There were 113 households, out of which 35.4% had children under the age of 18 living with them, 49.6% were married couples living together, 19.5% had a female householder with no husband present, and 26.5% were non-families. 22.1% of all households were made up of individuals, and 12.4% had someone living alone who was 65 years of age or older. The average household size was 2.61 and the average family size was 3.10.

In the CDP, the population was spread out, with 26.7% under the age of 18, 6.8% from 18 to 24, 30.2% from 25 to 44, 22.5% from 45 to 64, and 13.8% who were 65 years of age or older.
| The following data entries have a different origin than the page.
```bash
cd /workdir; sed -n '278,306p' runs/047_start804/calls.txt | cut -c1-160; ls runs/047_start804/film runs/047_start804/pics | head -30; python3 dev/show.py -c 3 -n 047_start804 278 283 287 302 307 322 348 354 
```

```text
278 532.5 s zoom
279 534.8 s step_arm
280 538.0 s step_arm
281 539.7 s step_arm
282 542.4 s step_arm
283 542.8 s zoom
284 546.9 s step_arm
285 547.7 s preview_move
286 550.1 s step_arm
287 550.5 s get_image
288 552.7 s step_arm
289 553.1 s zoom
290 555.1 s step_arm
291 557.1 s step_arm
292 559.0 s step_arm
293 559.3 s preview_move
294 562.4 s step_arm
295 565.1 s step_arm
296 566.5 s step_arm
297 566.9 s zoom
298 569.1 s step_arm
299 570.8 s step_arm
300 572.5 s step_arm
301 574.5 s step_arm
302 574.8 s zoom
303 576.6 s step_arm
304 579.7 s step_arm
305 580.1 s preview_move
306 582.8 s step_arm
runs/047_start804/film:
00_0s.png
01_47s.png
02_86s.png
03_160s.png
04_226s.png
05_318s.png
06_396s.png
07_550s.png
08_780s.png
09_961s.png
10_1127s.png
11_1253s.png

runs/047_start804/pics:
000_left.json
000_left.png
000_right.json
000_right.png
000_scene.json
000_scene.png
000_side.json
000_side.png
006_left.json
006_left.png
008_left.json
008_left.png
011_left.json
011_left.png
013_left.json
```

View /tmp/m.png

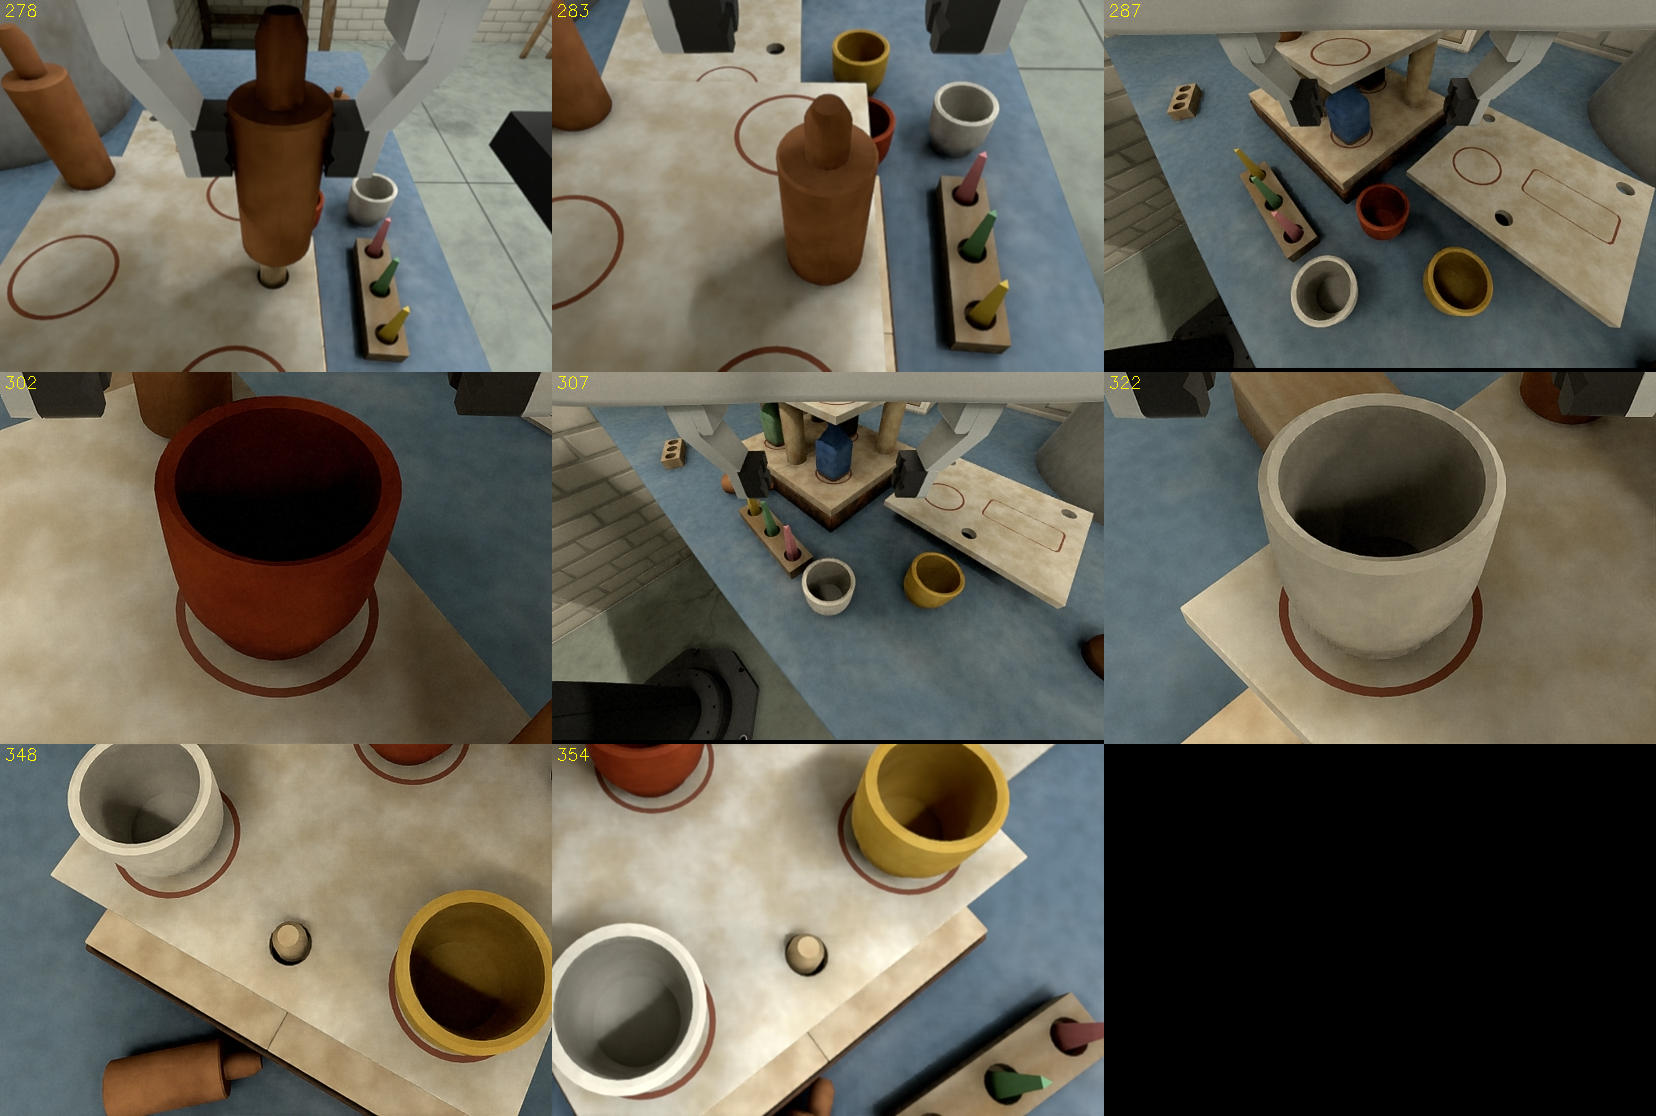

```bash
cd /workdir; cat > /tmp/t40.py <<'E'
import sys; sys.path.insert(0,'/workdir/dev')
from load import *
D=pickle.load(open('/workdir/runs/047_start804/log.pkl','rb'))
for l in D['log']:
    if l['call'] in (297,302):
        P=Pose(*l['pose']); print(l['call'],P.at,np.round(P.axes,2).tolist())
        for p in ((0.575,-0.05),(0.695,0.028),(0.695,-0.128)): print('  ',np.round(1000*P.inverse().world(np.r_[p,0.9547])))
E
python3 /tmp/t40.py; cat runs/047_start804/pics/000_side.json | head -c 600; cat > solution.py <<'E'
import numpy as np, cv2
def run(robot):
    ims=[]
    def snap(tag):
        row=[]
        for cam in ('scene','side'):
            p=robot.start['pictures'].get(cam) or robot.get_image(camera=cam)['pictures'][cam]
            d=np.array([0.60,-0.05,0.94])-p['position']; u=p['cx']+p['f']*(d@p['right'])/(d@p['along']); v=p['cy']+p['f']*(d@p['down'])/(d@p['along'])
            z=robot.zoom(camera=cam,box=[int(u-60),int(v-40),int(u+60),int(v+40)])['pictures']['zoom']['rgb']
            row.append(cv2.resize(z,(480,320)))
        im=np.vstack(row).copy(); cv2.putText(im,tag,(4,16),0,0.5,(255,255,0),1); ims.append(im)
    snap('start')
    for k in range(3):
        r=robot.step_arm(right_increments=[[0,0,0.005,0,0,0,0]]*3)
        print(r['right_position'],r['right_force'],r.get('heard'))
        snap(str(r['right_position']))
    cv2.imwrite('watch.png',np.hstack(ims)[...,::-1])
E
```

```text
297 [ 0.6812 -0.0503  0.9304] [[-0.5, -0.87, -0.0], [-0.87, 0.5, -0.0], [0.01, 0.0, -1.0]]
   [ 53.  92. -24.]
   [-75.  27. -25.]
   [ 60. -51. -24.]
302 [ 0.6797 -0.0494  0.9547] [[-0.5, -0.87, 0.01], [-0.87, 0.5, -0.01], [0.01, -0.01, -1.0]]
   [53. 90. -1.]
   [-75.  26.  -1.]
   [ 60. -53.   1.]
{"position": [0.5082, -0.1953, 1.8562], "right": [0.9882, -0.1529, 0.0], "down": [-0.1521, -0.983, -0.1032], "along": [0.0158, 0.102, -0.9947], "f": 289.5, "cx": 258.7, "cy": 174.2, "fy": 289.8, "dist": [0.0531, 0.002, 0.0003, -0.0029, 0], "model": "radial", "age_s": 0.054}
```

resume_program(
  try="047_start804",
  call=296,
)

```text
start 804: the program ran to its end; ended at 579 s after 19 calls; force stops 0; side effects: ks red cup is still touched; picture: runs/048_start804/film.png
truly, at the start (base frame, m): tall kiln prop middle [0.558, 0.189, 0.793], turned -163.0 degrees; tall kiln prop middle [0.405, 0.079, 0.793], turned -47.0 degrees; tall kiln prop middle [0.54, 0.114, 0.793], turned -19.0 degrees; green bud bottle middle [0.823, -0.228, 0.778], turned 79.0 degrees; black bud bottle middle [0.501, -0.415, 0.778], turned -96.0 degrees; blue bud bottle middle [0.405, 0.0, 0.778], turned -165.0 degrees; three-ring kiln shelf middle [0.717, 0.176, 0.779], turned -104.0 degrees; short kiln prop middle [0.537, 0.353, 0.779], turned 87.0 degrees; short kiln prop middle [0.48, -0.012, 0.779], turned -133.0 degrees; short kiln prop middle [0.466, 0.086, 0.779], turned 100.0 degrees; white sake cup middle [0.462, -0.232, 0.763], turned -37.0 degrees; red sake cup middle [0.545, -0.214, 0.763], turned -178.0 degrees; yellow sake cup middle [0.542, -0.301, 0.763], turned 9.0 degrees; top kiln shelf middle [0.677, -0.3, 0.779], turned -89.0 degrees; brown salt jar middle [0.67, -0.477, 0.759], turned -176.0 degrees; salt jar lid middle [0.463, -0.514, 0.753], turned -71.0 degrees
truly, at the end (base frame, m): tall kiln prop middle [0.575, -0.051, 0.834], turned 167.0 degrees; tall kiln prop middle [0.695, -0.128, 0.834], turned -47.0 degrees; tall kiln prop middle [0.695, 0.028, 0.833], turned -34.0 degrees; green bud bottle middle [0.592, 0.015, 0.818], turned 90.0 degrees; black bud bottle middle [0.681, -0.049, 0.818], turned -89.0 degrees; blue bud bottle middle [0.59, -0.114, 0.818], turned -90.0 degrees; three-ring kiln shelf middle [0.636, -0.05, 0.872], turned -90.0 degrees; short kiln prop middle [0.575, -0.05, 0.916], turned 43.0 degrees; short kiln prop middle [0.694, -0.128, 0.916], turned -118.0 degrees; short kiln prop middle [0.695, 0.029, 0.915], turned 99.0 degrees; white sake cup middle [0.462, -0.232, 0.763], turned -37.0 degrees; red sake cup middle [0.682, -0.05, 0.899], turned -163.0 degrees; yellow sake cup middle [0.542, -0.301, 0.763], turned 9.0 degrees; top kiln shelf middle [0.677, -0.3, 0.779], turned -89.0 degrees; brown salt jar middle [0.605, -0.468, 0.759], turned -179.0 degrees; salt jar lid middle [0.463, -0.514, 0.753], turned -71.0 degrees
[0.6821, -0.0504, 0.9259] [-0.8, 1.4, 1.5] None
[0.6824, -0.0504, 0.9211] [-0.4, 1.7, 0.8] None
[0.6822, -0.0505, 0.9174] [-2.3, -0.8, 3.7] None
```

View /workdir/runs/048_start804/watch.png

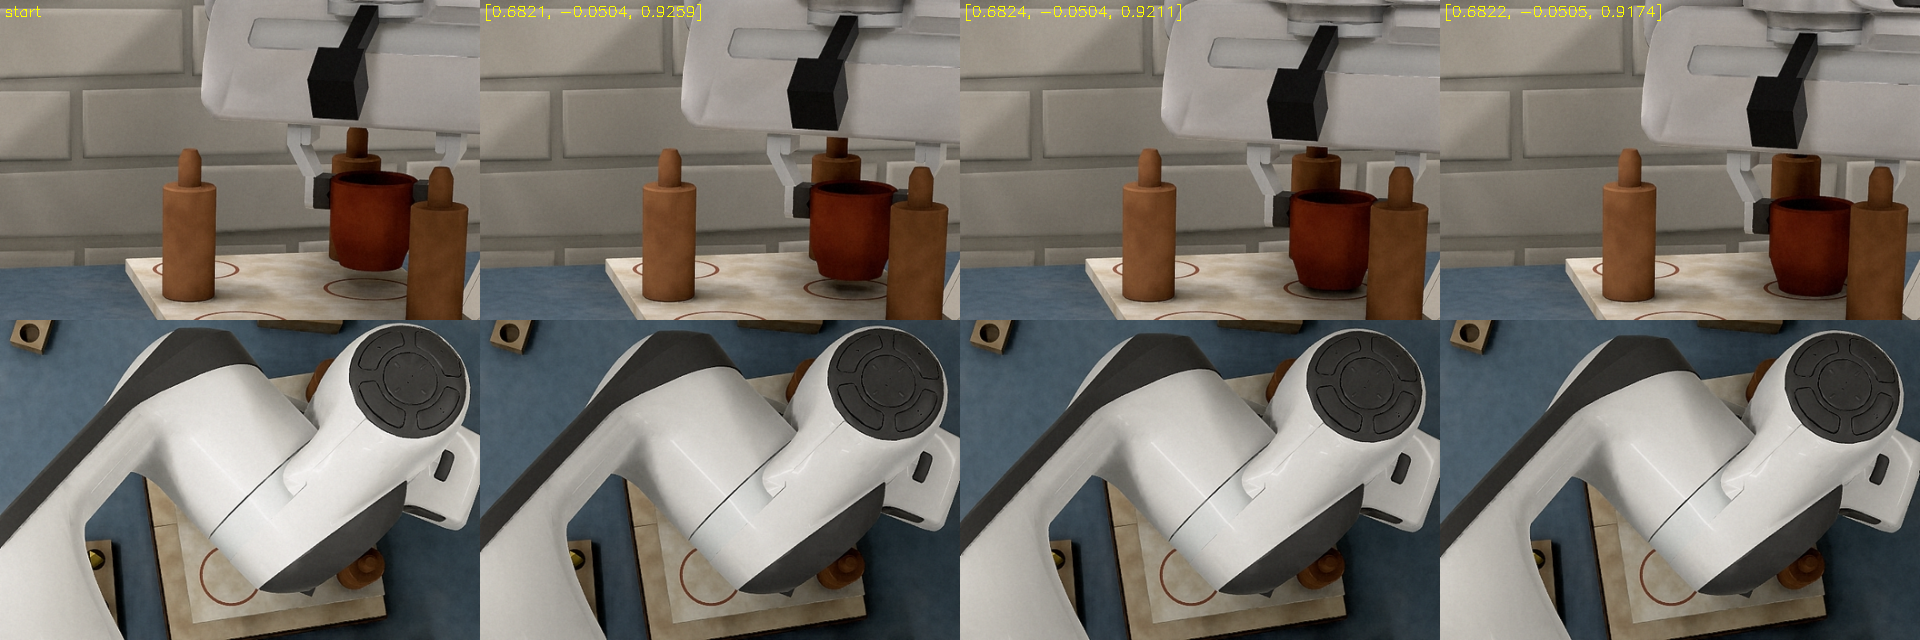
The median age was 39 years. For every 100 females, there were 98.1 males. For every 100 females age 18 and over, there were 101.8 males.

The median income for a household in the CDP was $22,500, and the median income for a family was $32,917. Males had a median income of $20,000 versus $18,458 for females. The per capita income for the CDP was $11,305. About 6.8% of families and 6.2% of the population were below the poverty line, including none of those under age 18 and 16.3% of those age 65 or over.